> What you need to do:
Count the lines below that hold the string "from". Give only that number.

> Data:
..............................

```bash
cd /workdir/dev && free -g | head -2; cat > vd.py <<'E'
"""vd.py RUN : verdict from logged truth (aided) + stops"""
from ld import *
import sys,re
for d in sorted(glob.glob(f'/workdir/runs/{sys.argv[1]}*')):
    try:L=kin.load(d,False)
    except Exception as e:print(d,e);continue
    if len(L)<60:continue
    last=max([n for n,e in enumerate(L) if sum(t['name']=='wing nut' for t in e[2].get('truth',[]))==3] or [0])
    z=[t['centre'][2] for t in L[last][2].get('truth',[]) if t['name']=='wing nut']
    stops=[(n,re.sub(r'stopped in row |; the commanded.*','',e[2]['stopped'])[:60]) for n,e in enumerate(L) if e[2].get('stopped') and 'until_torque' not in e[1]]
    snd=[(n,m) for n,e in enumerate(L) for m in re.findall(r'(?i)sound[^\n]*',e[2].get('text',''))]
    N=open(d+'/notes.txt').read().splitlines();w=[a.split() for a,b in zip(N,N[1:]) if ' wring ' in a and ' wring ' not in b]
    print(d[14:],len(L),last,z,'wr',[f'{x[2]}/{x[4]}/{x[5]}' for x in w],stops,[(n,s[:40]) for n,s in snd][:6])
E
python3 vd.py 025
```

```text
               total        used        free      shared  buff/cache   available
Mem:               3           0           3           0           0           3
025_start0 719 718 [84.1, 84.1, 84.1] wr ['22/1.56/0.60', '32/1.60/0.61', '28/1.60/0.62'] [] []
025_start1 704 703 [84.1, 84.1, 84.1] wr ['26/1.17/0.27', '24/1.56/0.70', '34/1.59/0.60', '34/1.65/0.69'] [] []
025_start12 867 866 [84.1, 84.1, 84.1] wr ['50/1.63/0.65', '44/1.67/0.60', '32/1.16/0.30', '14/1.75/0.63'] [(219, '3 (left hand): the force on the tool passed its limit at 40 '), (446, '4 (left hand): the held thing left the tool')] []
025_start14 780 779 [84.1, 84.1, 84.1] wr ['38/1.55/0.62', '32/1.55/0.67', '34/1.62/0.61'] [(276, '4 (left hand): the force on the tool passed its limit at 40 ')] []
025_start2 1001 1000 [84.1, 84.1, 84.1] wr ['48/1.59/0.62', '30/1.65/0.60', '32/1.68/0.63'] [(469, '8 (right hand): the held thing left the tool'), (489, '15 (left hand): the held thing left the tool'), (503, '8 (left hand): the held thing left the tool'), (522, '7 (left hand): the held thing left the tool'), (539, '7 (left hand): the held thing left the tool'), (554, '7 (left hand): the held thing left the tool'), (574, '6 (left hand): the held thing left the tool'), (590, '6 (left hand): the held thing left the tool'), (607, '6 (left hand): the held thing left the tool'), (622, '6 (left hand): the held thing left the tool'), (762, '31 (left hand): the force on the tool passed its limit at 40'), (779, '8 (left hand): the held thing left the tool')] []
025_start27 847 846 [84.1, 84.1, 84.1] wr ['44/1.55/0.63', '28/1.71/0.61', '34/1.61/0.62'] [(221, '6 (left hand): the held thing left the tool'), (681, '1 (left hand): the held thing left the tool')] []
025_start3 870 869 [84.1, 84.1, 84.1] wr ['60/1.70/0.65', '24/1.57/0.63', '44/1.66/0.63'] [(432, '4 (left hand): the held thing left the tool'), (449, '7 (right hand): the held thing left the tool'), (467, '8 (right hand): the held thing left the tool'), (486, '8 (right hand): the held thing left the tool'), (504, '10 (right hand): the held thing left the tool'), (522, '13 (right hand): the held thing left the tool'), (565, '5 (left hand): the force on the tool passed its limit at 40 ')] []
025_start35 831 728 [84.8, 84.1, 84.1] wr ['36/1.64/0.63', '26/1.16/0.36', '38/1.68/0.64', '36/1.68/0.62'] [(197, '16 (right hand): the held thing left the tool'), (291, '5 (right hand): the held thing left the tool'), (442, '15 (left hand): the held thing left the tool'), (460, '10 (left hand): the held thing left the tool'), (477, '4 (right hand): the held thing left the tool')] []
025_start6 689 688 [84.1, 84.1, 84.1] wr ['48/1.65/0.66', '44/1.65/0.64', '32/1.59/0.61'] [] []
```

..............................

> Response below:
2